The show's curators are eager to highlight the occult imagery that appears frequently in Bellotti's work, but they stop short of implying that the artist himself may have followed the left-hand route. The fact that alternate versions of multiple subjects are displayed simultaneously may magnify this impact, but it is also an effective method of encouraging close and methodical examination of the images. However, from Lachesis with her bobbin and thread to Martina the fortune-teller ('and poisoner', some citations add), to a lovely print by Giovanni Benedetto Castiglione, nicknamed 'Il Grechetto', of Circe changing Odysseus' shipmates into animals, it is clear that a certain amount of hocus-pocus was popular in the marketplace at the time. Of course, such unconventional interests have attracted to the nobility at various moments in history, most notably during the doldrums of the late 17th century, which fell between the Renaissance and the Enlightenment period. Bellotti was ready to reach adulthood when Christina of Sweden abandoned Descartes in a corridor to be welcomed into the True Faith.

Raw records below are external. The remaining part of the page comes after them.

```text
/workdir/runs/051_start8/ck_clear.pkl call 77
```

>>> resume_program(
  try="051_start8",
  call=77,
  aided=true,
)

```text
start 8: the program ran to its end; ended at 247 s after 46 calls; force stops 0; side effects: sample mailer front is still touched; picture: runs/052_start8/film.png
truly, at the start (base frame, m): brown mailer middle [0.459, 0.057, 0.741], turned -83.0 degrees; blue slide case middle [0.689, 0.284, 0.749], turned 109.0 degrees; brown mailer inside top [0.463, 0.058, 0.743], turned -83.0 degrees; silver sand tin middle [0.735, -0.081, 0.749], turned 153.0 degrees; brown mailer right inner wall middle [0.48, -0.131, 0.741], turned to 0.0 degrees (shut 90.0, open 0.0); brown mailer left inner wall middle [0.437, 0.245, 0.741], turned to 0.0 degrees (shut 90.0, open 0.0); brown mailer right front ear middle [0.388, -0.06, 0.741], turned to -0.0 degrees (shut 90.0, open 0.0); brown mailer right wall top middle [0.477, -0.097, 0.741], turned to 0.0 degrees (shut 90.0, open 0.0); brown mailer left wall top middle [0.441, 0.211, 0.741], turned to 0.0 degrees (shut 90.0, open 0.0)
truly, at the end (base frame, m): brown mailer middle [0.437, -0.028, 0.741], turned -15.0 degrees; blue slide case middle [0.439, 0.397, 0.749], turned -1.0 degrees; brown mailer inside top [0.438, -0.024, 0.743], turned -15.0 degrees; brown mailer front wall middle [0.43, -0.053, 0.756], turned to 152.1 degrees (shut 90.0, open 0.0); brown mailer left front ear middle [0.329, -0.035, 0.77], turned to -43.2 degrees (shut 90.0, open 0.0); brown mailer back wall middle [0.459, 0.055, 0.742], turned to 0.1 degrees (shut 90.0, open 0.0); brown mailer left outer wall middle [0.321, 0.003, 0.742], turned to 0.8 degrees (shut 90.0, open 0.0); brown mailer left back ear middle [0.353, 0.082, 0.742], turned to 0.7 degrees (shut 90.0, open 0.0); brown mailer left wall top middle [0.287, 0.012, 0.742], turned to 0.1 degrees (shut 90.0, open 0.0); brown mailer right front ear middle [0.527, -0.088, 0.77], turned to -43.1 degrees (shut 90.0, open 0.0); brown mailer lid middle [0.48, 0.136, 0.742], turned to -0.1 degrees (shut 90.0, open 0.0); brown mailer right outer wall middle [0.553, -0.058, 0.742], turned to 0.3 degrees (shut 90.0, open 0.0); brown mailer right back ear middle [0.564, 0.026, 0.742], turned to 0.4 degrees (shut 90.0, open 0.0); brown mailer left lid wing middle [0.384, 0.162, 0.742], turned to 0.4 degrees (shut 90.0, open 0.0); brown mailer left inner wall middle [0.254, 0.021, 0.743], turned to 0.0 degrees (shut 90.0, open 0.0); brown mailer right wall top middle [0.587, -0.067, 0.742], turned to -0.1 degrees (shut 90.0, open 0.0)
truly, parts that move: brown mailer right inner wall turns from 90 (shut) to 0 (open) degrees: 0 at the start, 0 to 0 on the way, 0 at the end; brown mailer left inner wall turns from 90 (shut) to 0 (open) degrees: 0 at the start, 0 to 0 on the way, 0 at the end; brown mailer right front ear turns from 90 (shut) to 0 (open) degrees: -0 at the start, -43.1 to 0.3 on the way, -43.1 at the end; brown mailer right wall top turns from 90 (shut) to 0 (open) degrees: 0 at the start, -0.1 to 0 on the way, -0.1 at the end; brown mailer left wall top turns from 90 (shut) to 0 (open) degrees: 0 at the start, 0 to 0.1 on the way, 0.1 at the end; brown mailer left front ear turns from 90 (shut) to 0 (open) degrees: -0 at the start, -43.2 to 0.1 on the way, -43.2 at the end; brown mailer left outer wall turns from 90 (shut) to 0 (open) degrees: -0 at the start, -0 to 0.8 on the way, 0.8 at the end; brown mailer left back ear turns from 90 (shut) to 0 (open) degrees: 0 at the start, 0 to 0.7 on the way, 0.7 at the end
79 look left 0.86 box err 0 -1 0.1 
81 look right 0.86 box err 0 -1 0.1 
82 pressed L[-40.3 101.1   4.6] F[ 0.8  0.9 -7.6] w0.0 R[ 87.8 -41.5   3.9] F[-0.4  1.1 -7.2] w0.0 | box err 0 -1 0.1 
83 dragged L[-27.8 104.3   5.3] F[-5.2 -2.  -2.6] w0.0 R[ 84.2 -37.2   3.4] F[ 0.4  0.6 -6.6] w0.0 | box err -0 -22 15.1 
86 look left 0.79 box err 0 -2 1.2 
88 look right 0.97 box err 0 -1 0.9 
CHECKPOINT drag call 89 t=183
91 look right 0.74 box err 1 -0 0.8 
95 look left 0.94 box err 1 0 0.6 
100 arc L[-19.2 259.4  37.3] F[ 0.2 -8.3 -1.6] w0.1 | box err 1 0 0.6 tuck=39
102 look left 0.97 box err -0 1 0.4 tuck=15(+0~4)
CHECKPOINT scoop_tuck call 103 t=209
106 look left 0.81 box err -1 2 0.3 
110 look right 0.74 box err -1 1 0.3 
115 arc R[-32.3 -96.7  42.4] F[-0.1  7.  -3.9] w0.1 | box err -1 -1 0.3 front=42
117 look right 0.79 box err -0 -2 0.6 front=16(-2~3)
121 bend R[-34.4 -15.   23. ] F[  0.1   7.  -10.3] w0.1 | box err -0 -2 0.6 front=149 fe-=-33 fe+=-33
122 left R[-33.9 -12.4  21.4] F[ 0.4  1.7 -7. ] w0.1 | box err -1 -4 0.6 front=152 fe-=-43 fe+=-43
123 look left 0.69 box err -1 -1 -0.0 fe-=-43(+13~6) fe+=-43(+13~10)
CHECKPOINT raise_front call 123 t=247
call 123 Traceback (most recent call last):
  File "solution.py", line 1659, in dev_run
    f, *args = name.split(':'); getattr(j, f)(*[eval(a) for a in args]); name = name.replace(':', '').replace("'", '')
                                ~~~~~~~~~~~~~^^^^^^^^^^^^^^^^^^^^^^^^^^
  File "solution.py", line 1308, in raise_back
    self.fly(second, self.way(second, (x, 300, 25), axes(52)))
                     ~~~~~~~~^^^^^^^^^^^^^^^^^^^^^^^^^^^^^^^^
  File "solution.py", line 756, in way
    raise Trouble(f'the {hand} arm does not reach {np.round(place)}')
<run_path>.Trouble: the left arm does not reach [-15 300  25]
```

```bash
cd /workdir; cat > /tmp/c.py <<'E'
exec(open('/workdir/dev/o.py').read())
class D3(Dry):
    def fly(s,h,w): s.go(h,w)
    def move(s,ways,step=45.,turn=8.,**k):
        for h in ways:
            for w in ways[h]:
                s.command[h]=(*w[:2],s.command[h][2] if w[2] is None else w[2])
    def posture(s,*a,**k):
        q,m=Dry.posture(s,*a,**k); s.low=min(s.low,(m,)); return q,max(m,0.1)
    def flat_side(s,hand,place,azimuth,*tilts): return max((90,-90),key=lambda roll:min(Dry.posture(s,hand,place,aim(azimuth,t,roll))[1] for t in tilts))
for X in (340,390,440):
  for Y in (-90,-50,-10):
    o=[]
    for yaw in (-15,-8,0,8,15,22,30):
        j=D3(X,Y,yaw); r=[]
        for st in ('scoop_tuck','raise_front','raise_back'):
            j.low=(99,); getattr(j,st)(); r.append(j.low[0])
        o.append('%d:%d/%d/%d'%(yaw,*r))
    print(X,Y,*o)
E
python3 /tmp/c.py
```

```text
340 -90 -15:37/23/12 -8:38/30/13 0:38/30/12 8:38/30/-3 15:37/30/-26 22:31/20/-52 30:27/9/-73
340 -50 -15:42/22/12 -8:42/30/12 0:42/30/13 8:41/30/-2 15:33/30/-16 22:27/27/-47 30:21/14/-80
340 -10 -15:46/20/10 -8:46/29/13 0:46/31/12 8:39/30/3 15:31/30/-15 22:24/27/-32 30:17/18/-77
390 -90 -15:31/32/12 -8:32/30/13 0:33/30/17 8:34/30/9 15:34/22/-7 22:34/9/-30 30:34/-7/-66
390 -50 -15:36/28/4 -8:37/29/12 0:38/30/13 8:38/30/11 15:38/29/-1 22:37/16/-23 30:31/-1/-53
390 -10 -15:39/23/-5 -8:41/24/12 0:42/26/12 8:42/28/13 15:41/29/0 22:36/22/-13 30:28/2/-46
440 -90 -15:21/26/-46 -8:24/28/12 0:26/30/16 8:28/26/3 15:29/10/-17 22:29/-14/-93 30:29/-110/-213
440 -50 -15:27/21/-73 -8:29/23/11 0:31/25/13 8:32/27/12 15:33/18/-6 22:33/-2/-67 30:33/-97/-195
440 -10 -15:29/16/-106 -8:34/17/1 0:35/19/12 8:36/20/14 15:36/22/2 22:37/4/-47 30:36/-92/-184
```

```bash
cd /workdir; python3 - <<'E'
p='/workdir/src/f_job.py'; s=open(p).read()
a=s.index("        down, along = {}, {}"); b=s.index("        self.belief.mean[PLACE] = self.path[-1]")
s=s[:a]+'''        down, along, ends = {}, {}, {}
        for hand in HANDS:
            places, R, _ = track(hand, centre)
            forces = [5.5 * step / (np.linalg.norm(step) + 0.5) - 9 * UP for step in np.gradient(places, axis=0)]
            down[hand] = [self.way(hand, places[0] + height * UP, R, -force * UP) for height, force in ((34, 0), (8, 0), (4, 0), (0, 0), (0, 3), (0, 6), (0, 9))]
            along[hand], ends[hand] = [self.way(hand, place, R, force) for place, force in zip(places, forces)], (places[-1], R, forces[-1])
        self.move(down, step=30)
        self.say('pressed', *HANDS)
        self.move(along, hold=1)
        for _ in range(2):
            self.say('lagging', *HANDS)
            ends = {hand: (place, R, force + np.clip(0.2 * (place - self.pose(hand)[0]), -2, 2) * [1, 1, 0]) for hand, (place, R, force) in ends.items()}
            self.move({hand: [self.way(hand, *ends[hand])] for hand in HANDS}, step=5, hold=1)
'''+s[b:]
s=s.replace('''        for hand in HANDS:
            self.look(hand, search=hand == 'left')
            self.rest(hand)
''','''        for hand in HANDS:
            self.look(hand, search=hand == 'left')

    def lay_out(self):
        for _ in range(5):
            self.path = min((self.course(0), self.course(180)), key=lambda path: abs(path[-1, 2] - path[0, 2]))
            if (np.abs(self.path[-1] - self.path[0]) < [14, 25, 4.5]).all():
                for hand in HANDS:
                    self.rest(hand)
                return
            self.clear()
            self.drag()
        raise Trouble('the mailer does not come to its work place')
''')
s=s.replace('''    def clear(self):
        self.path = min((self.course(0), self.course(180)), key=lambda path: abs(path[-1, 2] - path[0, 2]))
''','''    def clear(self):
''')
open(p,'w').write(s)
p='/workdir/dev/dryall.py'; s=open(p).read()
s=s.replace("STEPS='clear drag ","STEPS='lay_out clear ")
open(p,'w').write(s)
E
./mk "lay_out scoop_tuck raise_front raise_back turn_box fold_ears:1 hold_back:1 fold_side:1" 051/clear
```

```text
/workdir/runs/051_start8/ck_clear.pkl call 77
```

The impression of mysterious fates and alchemical activity in these images appears to be mostly an atmospheric ploy, secondary to their vivid, pitiless reveal of the simple fate that Time, a fiercer adversary than the blackest sorcerer, has planned for us. Regardless, their proto-Gothic sensibility appears at odds with the Venice around them, both within the Accademia, whose walls are lined with bravura displays of luminous, voluptuous exuberance, and beyond it, where tourists file through narrow streets yammering excitedly, phone in one hand and five-euro Select Spritz To Go in the other. Rather, it looks ahead to the Venice of Browning, Whistler, and even Ruskin, whose forensic studies of Venetian churches and palazzos treat both ornament and decay with the same piercing yet accommodating gaze. The film adaptation of Daphne Du Maurier's tale 'Don't Look Now' (1971) by Nicolas Roeg depicts an elderly blind psychic claiming to converse with a bereaved couple's deceased kid. Bellotti may have had some fun with that.